Con sólo 29 años y mientras se recuperaba de sus lesiones de muñeca y rodilla, Kyrgios se estaba convirtiendo en una estrella televisiva hasta que se descubrió el positivo de Jannik Sinner. Como muchos otros, el australiano fue muy crítico con el número uno del mundo y con la gestión del caso realizada por la ATP, pero eso no fue lo que le perjudicó.
Alastair GrantAP
Sus opiniones se mezclaron con un chiste sobre Anna Kalinskaya, ex novia del propio Kyrgios y actual pareja de Sinner, y en las últimas semanas se han convertido en un acoso constante. Por ejemplo, hace unos días Cruz Hewitt, hijo de Lleyton Hewitt, completó un entrenamiento en Melbourne junto a Sinner y Kyrgios llenó su Instagram de comentarios desagradables. "Pensaba que éramos amigos", le soltó al chaval de apenas 16 años entre emojis de jeringuillas.
La guerra con Roddick
Por ello, Kyrgios, que como comentarista estaba ganando adeptos, ha regresado a la polémica. De censor a censurado. A la espera de saber si podrá disputar este Open de Australia, para el que está clasificado con ranking protegido pese a las molestias que aún arrastra, el pasado martes fue el protagonista del último episodio del podcast del ex número uno del mundo Andy Roddick. Kyrgios había insinuado que el propio Roddick se dopó porque éste defendió a Sinner y su respuesta fue inequívoca.
"Nick necesita los me gusta, necesita las interacciones. Ahora mismo es un influencer de tenis. Vive por y para los me gusta, por y para la sección de comentarios. Se siente guay, claro.
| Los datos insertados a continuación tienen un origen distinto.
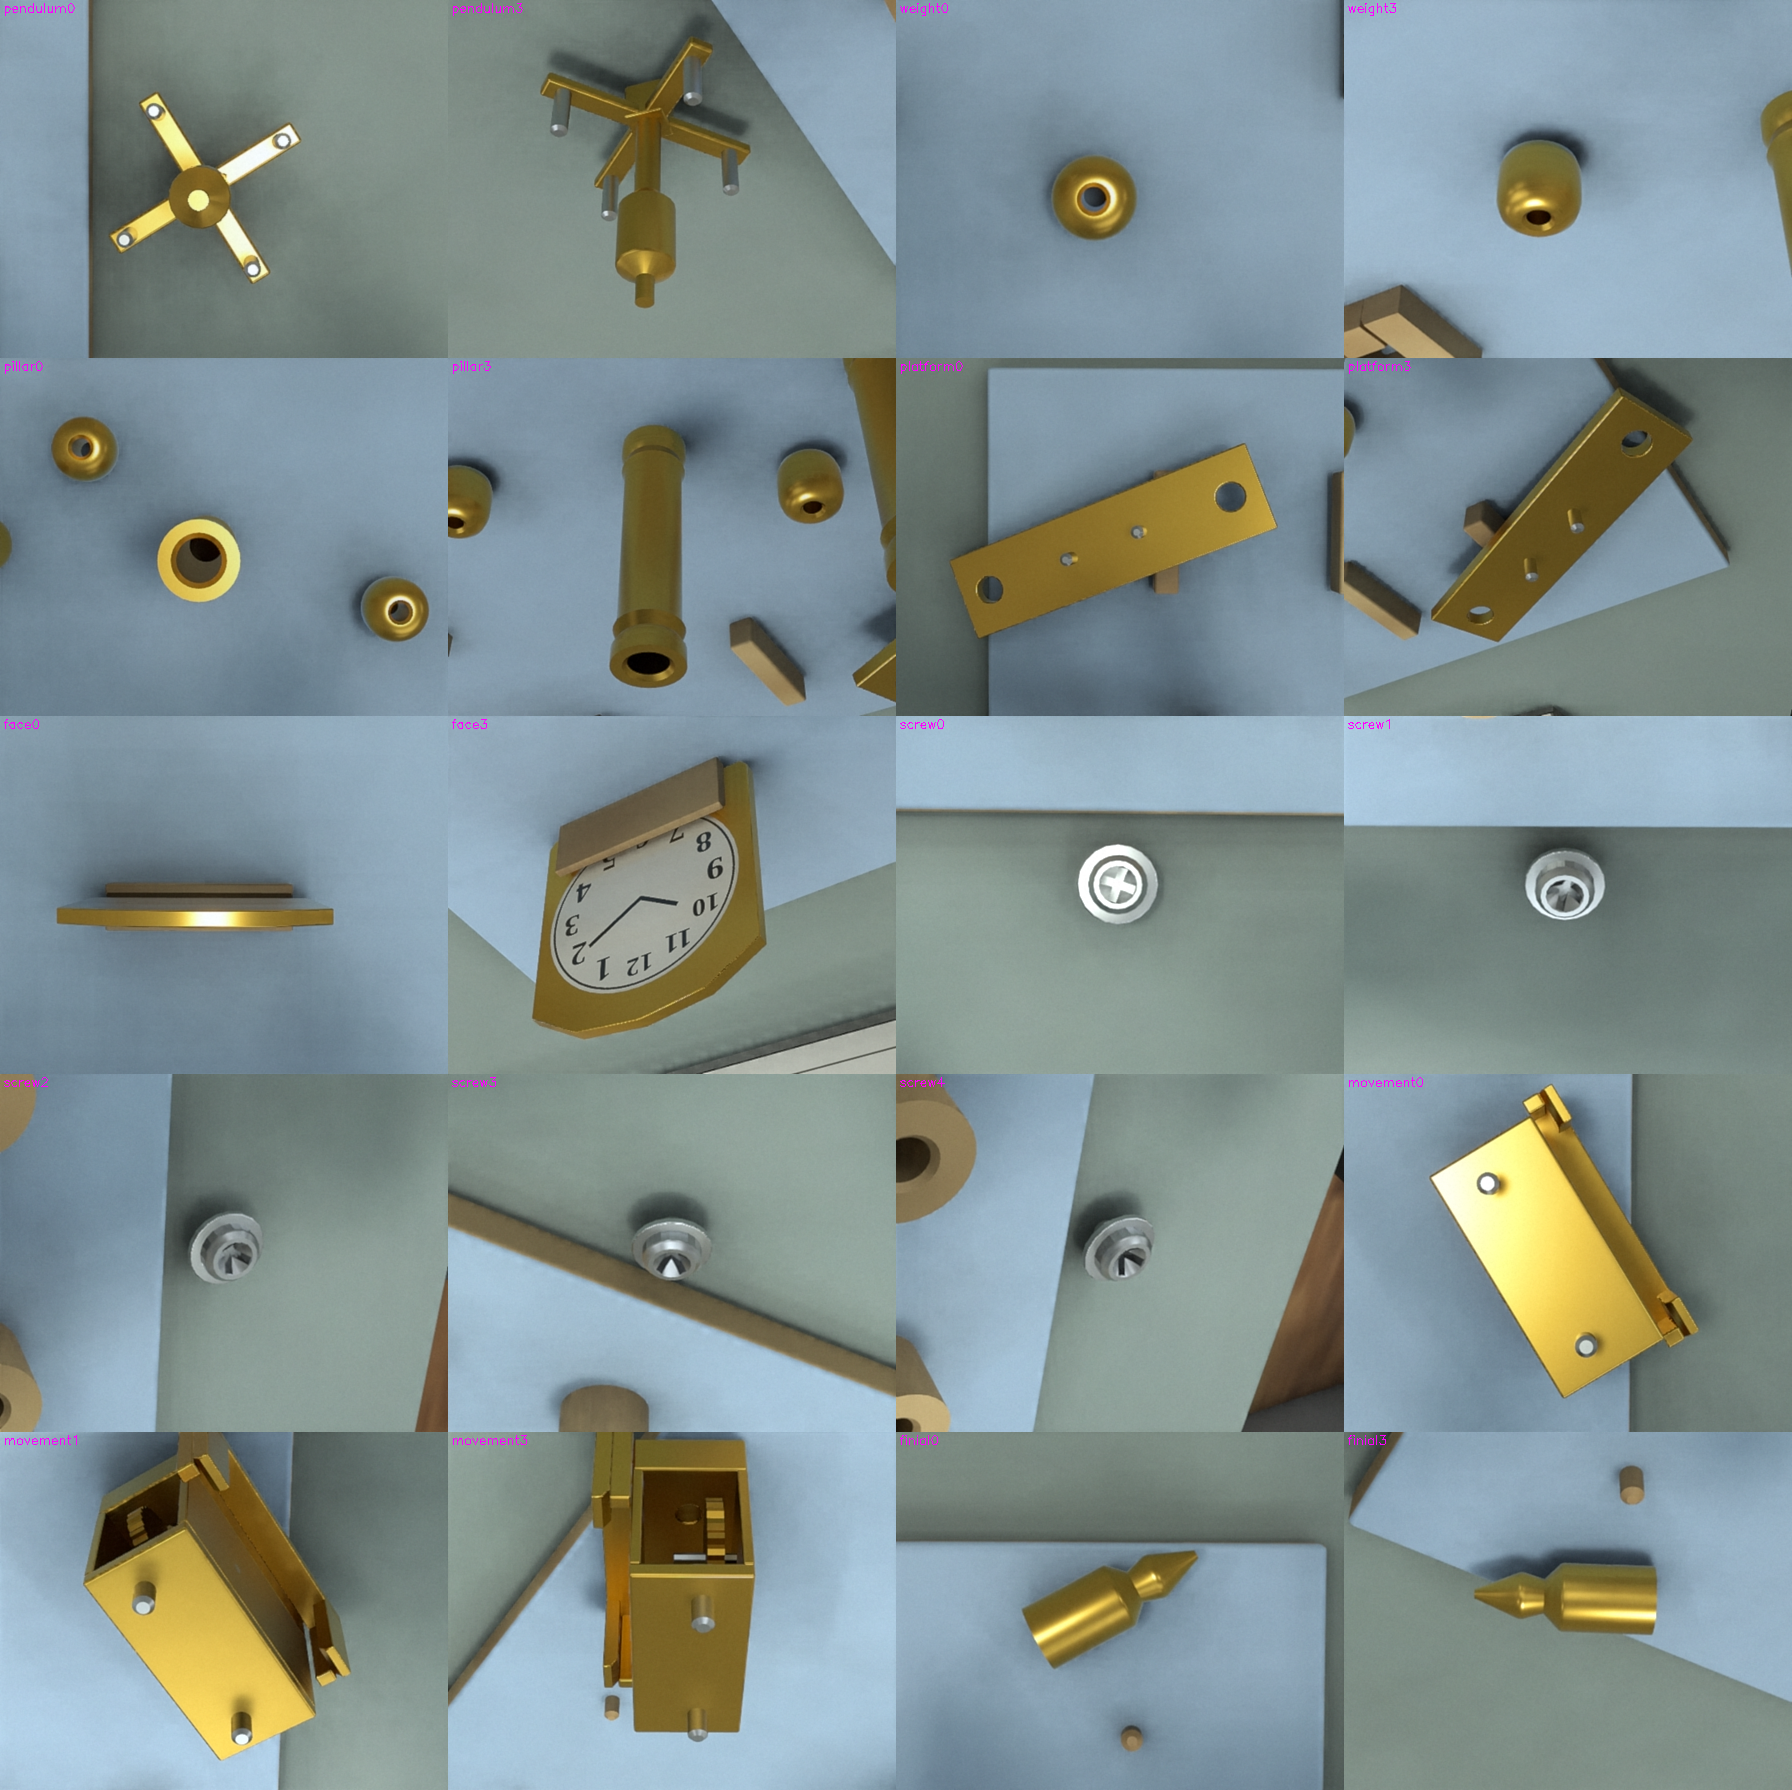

Es uno de los tenistas más talentosos que he visto en mi vida, pero es un hipócrita cuando juzga a la gente", apuntó Roddick que no dudó en recordar que años atrás Kyrgios se declaró culpable de agredir a una ex novia, Chiara Passari: "Es alguien que se ha declarado culpable de agredir sexualmente a tu novia, y quiere que la gente entienda su contexto, diciendo que estaba en un mal momento, que tomaba drogas. Siempre será el tipo que se declaró culpable de agredir a una mujer".
El próximo lunes a las 14.00 horas, quizá 10 o quizá 100 seguidores se acercarán al concurso de imitadores de Kyrgios, pero seguirá siendo el tenista más controvertido del mundo.